Publikation (Broschüre)

Mach mal Pause! Factsheet 04 zur BIBB-/BAuA-Erwerbstätigenbefragung 2012

Arbeiten ohne Unterlass? Ein Plädoyer für die Pause

Mehr als ein Viertel der Beschäftigten in Deutschland lässt seine Pausen bei der Arbeit ausfallen. Das ist ein Ergebnis des Factsheets 04 "Arbeiten ohne Unterlass? - Ein Plädoyer für die Pause" zur BIBB/BAuA-Erwerbstätigenbefragung 2012, das die Bundesanstalt für Arbeitsschutz und Arbeitsmedizin (BAuA) jetzt veröffentlicht hat. Das Factsheet bietet Informationen darüber, welche Erwerbstätigengruppen Pausen besonders oft ausfallen lassen, nennt Gründe dafür und geht auf damit im Zusammenhang stehende Beeinträchtigungen des persönlichen Befindens ein.

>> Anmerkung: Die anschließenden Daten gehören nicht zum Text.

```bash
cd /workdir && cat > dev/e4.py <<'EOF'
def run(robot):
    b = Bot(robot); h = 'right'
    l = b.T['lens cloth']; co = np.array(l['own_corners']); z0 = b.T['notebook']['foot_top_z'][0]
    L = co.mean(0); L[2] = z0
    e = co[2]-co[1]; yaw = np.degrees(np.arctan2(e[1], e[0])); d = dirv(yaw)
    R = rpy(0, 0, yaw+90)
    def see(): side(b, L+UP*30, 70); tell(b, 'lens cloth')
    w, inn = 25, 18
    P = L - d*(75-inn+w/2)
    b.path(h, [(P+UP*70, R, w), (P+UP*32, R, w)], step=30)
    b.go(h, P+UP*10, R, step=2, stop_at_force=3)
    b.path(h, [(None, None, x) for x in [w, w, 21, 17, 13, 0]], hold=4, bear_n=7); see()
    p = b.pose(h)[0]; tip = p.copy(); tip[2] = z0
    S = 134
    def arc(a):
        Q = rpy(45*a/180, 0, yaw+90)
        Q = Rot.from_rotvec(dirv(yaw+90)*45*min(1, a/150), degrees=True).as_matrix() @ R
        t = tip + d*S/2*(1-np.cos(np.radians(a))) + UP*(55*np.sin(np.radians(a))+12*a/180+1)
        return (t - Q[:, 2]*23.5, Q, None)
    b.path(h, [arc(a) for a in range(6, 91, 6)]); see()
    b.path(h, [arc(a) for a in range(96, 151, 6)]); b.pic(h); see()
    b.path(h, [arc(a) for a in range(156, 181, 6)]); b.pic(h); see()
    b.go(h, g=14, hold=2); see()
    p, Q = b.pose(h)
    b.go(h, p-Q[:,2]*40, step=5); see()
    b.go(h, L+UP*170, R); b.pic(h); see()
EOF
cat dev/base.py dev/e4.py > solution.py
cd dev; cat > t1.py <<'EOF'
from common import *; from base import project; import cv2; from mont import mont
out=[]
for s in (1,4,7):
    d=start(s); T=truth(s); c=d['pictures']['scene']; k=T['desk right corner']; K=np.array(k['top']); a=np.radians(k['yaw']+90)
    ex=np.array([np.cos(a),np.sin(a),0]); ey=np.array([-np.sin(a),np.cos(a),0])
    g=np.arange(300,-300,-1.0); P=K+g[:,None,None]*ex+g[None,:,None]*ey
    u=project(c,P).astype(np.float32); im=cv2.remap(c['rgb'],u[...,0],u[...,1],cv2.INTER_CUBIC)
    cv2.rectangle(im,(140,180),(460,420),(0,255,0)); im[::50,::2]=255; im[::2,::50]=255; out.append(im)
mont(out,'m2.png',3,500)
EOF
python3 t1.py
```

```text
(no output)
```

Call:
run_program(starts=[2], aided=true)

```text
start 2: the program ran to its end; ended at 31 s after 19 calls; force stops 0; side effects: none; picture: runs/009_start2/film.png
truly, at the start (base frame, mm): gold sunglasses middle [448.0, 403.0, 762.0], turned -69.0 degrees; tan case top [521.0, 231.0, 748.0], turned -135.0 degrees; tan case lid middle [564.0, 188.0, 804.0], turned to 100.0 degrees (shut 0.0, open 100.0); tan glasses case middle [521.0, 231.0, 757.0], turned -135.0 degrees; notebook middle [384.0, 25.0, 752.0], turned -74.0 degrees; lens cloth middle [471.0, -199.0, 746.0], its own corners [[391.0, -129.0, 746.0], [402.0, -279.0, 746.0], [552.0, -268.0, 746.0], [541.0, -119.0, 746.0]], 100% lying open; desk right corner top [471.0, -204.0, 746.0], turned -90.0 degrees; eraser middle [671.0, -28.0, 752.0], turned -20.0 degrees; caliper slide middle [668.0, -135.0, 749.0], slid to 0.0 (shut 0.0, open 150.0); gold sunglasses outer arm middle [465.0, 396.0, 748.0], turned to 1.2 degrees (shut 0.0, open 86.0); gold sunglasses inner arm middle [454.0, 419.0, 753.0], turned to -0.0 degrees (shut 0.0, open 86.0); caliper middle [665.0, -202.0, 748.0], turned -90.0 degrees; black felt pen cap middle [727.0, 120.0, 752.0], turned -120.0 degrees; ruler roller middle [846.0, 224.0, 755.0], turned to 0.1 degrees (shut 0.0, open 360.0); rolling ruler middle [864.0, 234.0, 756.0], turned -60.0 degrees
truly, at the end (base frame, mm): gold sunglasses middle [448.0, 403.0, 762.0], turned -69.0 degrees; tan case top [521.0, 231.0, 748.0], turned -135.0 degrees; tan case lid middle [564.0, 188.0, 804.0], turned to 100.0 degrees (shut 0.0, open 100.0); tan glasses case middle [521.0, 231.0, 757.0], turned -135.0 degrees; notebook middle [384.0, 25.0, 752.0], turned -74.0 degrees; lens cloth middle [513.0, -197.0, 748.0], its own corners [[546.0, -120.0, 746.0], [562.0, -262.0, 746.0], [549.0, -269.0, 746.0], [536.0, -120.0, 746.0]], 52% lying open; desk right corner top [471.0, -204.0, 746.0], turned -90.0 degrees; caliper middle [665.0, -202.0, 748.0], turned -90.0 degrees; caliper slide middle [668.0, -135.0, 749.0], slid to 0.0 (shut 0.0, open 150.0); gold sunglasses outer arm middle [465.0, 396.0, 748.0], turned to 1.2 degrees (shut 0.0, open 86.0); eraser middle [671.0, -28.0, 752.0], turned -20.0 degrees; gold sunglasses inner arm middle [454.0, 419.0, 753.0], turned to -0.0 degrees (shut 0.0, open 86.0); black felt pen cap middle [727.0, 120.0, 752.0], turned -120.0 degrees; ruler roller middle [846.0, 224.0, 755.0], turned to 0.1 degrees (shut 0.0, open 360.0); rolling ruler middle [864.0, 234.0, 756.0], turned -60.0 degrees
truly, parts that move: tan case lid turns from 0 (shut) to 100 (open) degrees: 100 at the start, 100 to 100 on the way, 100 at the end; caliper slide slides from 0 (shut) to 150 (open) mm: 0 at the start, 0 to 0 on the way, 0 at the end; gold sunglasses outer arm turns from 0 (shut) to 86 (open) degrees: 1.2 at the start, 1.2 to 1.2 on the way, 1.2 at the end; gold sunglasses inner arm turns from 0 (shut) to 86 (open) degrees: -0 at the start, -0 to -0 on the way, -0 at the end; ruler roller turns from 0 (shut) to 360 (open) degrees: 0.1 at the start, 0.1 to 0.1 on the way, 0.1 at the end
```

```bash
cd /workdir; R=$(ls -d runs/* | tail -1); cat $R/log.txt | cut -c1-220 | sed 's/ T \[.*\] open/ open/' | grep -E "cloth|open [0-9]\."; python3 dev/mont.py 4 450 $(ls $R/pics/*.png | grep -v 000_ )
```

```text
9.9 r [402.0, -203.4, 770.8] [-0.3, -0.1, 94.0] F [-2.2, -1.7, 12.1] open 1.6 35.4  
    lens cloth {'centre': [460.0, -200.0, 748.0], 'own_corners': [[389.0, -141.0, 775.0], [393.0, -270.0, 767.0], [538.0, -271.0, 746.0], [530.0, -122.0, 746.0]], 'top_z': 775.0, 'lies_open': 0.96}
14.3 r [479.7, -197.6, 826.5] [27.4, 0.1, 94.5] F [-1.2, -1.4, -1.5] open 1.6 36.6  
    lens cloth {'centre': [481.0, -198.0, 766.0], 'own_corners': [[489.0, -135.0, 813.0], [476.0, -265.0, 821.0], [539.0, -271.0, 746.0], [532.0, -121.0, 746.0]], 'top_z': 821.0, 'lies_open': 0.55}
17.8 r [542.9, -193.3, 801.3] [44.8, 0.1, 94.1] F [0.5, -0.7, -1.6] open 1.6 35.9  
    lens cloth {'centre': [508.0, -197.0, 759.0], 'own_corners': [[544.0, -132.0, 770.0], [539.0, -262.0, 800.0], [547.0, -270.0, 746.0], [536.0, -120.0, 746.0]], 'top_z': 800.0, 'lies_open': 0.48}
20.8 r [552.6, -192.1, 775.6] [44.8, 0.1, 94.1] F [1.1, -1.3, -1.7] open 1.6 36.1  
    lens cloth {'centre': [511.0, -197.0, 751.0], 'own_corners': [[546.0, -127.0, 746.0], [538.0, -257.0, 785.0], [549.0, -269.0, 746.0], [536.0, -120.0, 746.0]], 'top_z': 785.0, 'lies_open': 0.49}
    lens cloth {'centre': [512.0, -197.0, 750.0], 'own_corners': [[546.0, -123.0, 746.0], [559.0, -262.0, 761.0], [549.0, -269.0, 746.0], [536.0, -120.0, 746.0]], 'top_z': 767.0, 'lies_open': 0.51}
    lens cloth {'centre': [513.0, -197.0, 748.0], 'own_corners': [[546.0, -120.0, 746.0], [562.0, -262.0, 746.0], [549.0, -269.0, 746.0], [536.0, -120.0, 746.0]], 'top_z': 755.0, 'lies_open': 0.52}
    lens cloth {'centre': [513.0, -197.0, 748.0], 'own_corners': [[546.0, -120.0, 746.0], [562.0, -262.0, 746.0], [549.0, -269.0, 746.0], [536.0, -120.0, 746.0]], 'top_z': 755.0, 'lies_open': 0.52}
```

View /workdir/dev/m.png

In der Regel dürfen Beschäftigte nicht länger als sechs Stunden ohne Ruhepause arbeiten. Die Realität sieht aber ganz anders aus. Weibliche Führungskräfte in Vollzeit sind ganz vorn dabei: Mit 41 Prozent verzichten sie am häufigsten auf ihre Pause, so die BAuA. Auf Platz eins der Berufsgruppen, die ihre Pause häufig ausfallen lassen, stehen Beschäftigte in Gesundheitsberufen (43 Prozent). Auffällig ist, dass die Pause viel öfter bei denen ausfällt, die häufig gefühlsmäßig belastenden Arbeitssituationen ausgesetzt sind (46 Prozent) und mehr als 40 Stunden in der Woche arbeiten (37 Prozent). Ein Teufelskreis, denn damit lassen diejenigen, die die Pause am nötigsten haben, sie am ehesten ausfallen. In körperlich belastenden Berufen wie in der Metall- und Maschinenbaubranche werden mit 16 Prozent viel weniger Pausen geschwänzt.

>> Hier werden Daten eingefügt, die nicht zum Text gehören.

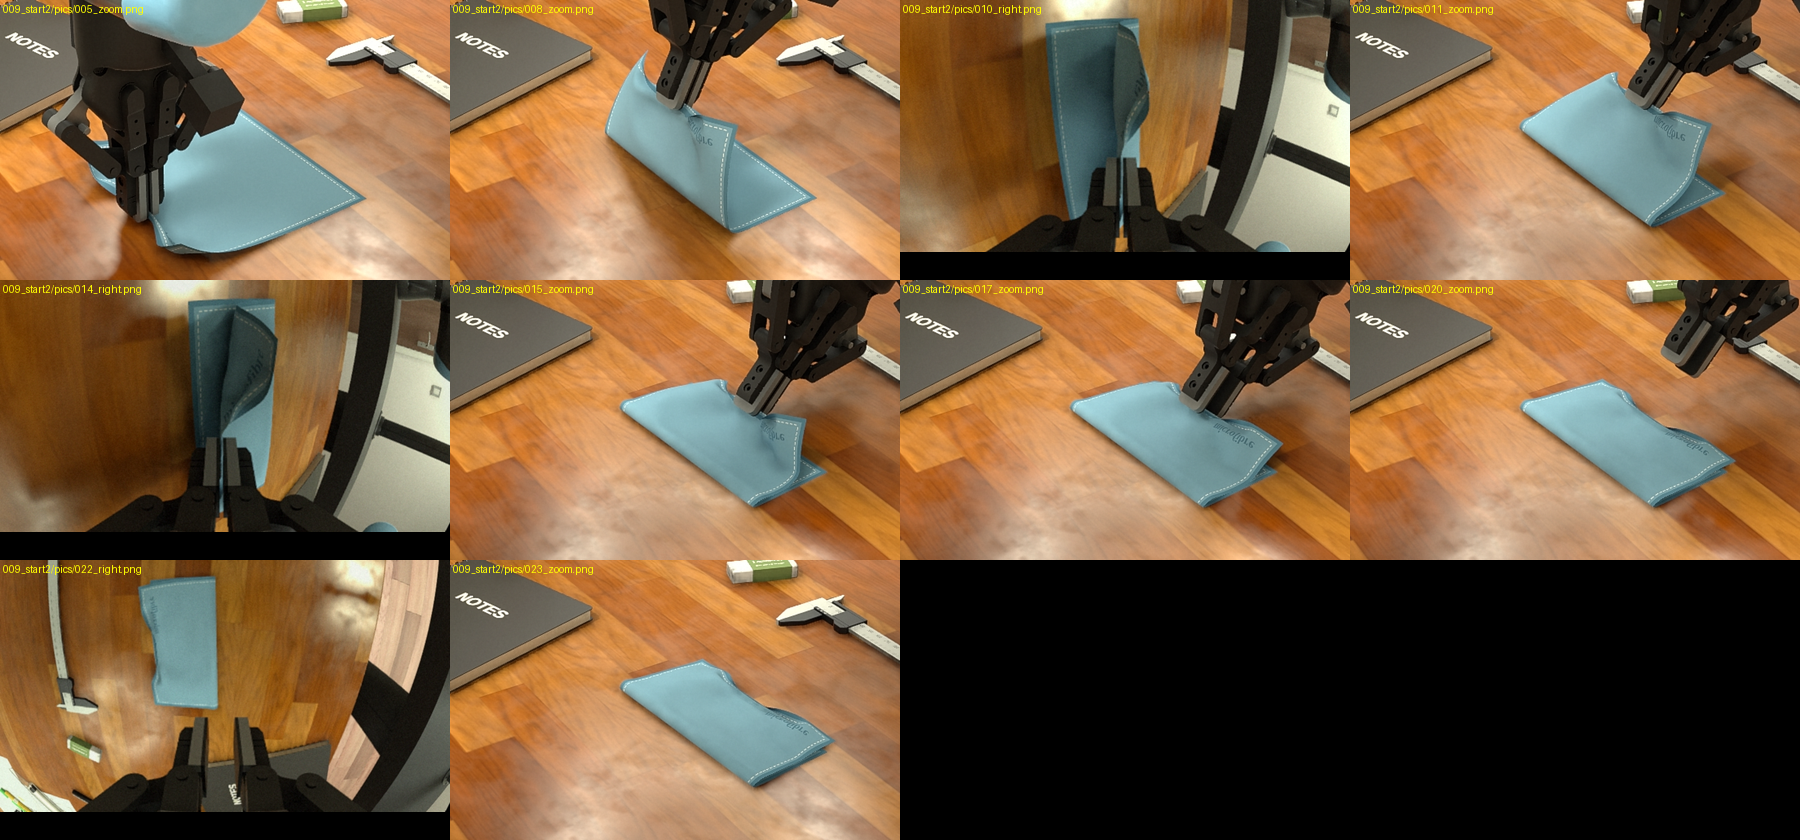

Die Befragten gaben als häufigsten Grund dafür, ihre Pause ausfallen zu lassen, an, dass die Ruhephase nicht in ihren Arbeitsablauf passen würde. Zugleich berichteten sie über Befindlichkeitsstörungen. Mehr als die Hälfte derjenigen, die Pausen nicht beachten, fühlt sich erschöpft. Psychosomatische Beschwerden wie Kopfschmerzen, Schlafstörungen oder Nervosität treten ebenfalls häufig auf. Die Erschöpfung ist, wenn die Pause ausfällt, viel größer und es dauert länger, nach der Arbeit wieder Energie aufzutanken.

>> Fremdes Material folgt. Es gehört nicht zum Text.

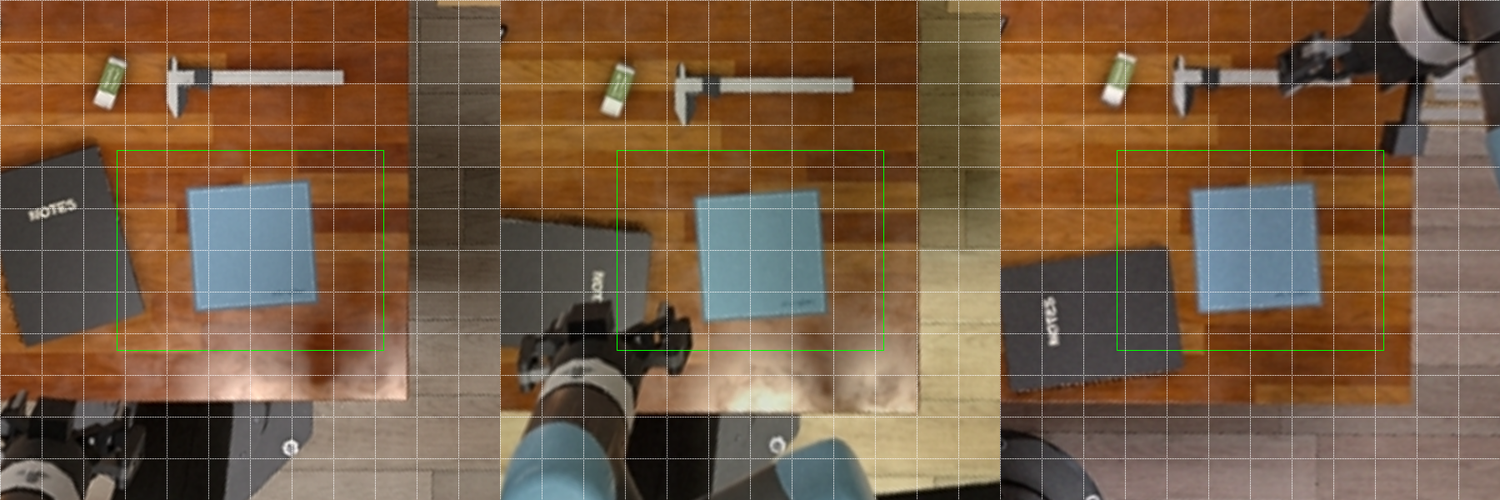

Die BAuA zieht folgenden Schluss aus den Umfrageergebnissen: Beschäftigte sollten sich den Sinn von Pausen wieder verstärkt vor Augen führen. Auch wenn die Anforderungen an Beschäftigte steigen: Unternehmen, in denen das Durcharbeiten als besonderes Fleiß- und Leistungsmerkmal gilt, sollten diese Einstellung kritisch hinterfragen.